L’histoire et la réalité m’ont certes fourni des sujets d’une
richesse infinie, mais en même temps cette richesse même peut
très bien aussi limiter la profondeur de ma réflexion sur la vie
et la nature humaine. C’est un piège dont il faut être
conscient. C’est en ce sens que la nouvelle excite mon intérêt ;
elle m’aide à écarter la profusion de détails réalistes pour
aller jusqu’au plus profond de la nature humaine et vers
l’essence de la vie. »
Elle a certes
une vision pessimiste, mais elle la défend :
“当以悲观者的目光注视这个世界时,温暖和美的东西反而显眼,幸福的感觉也会被放大。
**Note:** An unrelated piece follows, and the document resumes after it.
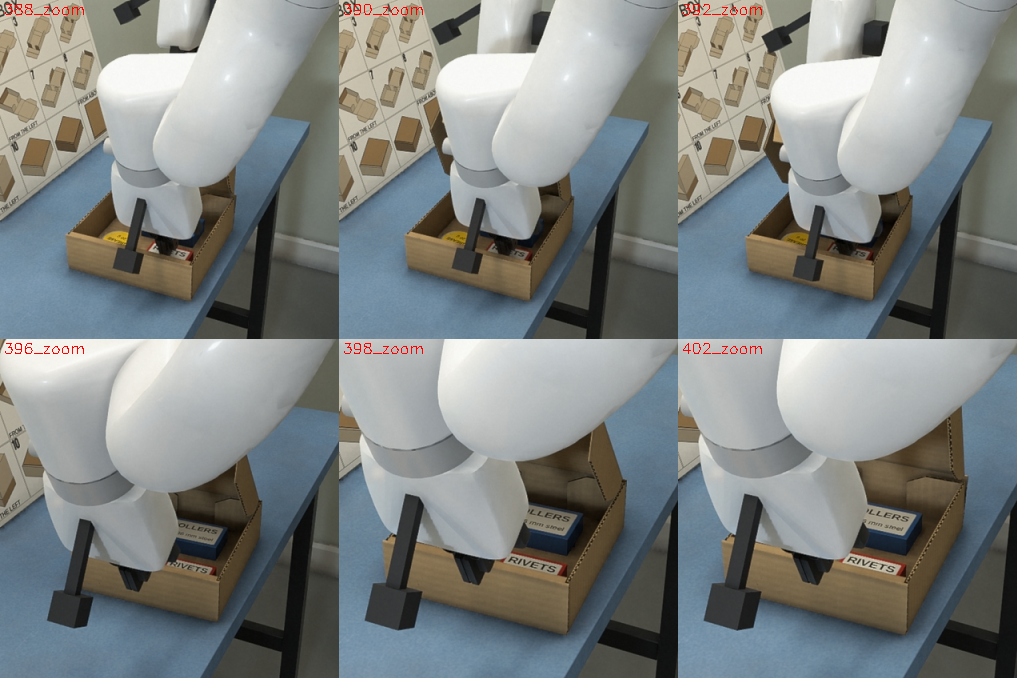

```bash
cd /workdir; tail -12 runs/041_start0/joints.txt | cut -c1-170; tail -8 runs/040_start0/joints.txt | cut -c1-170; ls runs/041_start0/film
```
而从小被培养得过分乐观的人,在迎面撞向生活时,疼痛和失望则可能加倍。我一直认为,只有在对他人和世事不做过分期待的时候,才可能有真正的理解和怜悯。”
« Lorsque
vous observez le monde d’un regard pessimiste, cela fait
ressortir ce qu’il a de chaleur et de beauté ; le sentiment de
bonheur en est magnifié. Ceux, en revanche, qui ont vécu dans un
optimisme excessif depuis leur enfance vont ressentir une
douleur et un désespoir accrus lorsqu’ils vont se trouver en
collision frontale avec la vie. Je pense vraiment que ce n’est
qu’en n’attendant pas trop des autres et du monde que l’on peut
véritablement faire preuve de compréhension et de compassion. »
Sa vision est
celle d’un monde éclaté, une « ère de fragmentation », ou de
« segmentation » (“碎片化的时代”) qui est la
nôtre. Ce qui est la raison même, toujours selon ses propres
dires, pour laquelle on ne peut plus écrire de romans à la
Balzac ou à la Dostoïevski ; plus personne ne veut écrire comme
Tolstoï écrivant Anna Karenine, dit-elle. Elle se place ainsi
dans la continuité de « L’ère du soupçon » de Nathalie Sarraute.
Parmi les
auteurs qu’elle cite comme sources d’inspiration
– outre
Singer, Chekhov, Babel ou Hemingway, pour leurs nouvelles – elle
se trouve une affinité particulière avec le Russe Leonid
Andreïev, pour sa hantise de la mort et ses thèmes obsédants
comme la folie et le dérèglement de la raison, mais surtout
avec Flannery O’Connor ou Claire Keegan : la première
pour sa vision sombre
de la nature humaine et son obsession d’une rédemption
impossible, la seconde pour l’art avec lequel elle dépouille son
langage pour le réduire à une narration presque muette de perte,
de solitude et de regret.
Pétrie de
littérature chinoise classique, Ren Xiaowen se projette aussi
dans une littérature universelle où elle trouve des échos à ses
propres préoccupations.
Ces
textes sont aussi de véritables défis à la traduction
pour traduire non tant l’histoire (qu’est-ce que ça
raconte ?) que la manière dont elle est contée.